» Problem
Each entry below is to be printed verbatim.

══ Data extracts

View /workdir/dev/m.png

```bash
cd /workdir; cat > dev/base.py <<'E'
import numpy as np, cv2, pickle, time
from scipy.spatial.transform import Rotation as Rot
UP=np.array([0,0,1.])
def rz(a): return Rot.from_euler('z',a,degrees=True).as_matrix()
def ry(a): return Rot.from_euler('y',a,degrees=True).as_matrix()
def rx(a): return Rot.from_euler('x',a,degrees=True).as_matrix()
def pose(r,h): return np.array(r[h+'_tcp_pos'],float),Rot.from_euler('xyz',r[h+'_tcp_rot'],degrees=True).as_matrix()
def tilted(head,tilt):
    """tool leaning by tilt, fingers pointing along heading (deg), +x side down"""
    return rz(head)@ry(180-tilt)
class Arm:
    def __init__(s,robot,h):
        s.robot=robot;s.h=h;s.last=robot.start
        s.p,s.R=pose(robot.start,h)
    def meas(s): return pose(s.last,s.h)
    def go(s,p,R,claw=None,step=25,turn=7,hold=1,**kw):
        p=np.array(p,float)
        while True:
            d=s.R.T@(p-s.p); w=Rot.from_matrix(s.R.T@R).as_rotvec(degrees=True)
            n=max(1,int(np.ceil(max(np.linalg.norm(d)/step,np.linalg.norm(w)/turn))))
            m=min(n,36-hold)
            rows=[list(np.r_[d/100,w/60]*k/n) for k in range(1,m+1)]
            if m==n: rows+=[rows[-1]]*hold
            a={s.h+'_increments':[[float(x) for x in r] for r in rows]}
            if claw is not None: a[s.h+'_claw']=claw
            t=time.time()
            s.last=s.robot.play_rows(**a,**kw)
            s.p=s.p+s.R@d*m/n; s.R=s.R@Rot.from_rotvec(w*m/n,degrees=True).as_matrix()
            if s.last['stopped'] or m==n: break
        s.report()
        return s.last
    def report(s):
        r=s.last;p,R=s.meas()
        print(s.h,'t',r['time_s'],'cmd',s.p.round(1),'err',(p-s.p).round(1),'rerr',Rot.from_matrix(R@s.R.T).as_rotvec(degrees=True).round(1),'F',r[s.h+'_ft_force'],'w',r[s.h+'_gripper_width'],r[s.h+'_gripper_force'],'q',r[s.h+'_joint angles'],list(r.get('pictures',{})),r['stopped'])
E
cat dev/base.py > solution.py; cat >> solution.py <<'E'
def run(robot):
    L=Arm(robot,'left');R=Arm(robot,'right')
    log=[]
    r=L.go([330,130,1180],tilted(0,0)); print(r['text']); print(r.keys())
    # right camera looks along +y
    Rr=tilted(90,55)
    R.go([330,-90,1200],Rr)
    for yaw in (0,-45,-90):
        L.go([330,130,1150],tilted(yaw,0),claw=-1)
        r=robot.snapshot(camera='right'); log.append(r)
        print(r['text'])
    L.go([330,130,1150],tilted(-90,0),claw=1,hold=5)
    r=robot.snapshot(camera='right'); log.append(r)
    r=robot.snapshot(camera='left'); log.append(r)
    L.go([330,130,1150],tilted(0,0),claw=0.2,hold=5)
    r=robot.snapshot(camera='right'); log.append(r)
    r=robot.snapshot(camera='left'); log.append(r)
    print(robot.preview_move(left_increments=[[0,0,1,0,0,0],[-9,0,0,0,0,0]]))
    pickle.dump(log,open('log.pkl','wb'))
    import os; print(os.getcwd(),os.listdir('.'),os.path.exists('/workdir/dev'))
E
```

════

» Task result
View /workdir/dev/m.png

```bash
cd /workdir; cat > dev/base.py <<'E'
import numpy as np, cv2, pickle, time
from scipy.spatial.transform import Rotation as Rot
UP=np.array([0,0,1.])
def rz(a): return Rot.from_euler('z',a,degrees=True).as_matrix()
def ry(a): return Rot.from_euler('y',a,degrees=True).as_matrix()
def rx(a): return Rot.from_euler('x',a,degrees=True).as_matrix()
def pose(r,h): return np.array(r[h+'_tcp_pos'],float),Rot.from_euler('xyz',r[h+'_tcp_rot'],degrees=True).as_matrix()
def tilted(head,tilt):
    """tool leaning by tilt, fingers pointing along heading (deg), +x side down"""
    return rz(head)@ry(180-tilt)
class Arm:
    def __init__(s,robot,h):
        s.robot=robot;s.h=h;s.last=robot.start
        s.p,s.R=pose(robot.start,h)
    def meas(s): return pose(s.last,s.h)
    def go(s,p,R,claw=None,step=25,turn=7,hold=1,**kw):
        p=np.array(p,float)
        while True:
            d=s.R.T@(p-s.p); w=Rot.from_matrix(s.R.T@R).as_rotvec(degrees=True)
            n=max(1,int(np.ceil(max(np.linalg.norm(d)/step,np.linalg.norm(w)/turn))))
            m=min(n,36-hold)
            rows=[list(np.r_[d/100,w/60]*k/n) for k in range(1,m+1)]
            if m==n: rows+=[rows[-1]]*hold
            a={s.h+'_increments':[[float(x) for x in r] for r in rows]}
            if claw is not None: a[s.h+'_claw']=claw
            t=time.time()
            s.last=s.robot.play_rows(**a,**kw)
            s.p=s.p+s.R@d*m/n; s.R=s.R@Rot.from_rotvec(w*m/n,degrees=True).as_matrix()
            if s.last['stopped'] or m==n: break
        s.report()
        return s.last
    def report(s):
        r=s.last;p,R=s.meas()
        print(s.h,'t',r['time_s'],'cmd',s.p.round(1),'err',(p-s.p).round(1),'rerr',Rot.from_matrix(R@s.R.T).as_rotvec(degrees=True).round(1),'F',r[s.h+'_ft_force'],'w',r[s.h+'_gripper_width'],r[s.h+'_gripper_force'],'q',r[s.h+'_joint angles'],list(r.get('pictures',{})),r['stopped'])
E
cat dev/base.py > solution.py; cat >> solution.py <<'E'
def run(robot):
    L=Arm(robot,'left');R=Arm(robot,'right')
    log=[]
    r=L.go([330,130,1180],tilted(0,0)); print(r['text']); print(r.keys())
    # right camera looks along +y
    Rr=tilted(90,55)
    R.go([330,-90,1200],Rr)
    for yaw in (0,-45,-90):
        L.go([330,130,1150],tilted(yaw,0),claw=-1)
        r=robot.snapshot(camera='right'); log.append(r)
        print(r['text'])
    L.go([330,130,1150],tilted(-90,0),claw=1,hold=5)
    r=robot.snapshot(camera='right'); log.append(r)
    r=robot.snapshot(camera='left'); log.append(r)
    L.go([330,130,1150],tilted(0,0),claw=0.2,hold=5)
    r=robot.snapshot(camera='right'); log.append(r)
    r=robot.snapshot(camera='left'); log.append(r)
    print(robot.preview_move(left_increments=[[0,0,1,0,0,0],[-9,0,0,0,0,0]]))
    pickle.dump(log,open('log.pkl','wb'))
    import os; print(os.getcwd(),os.listdir('.'),os.path.exists('/workdir/dev'))
E
```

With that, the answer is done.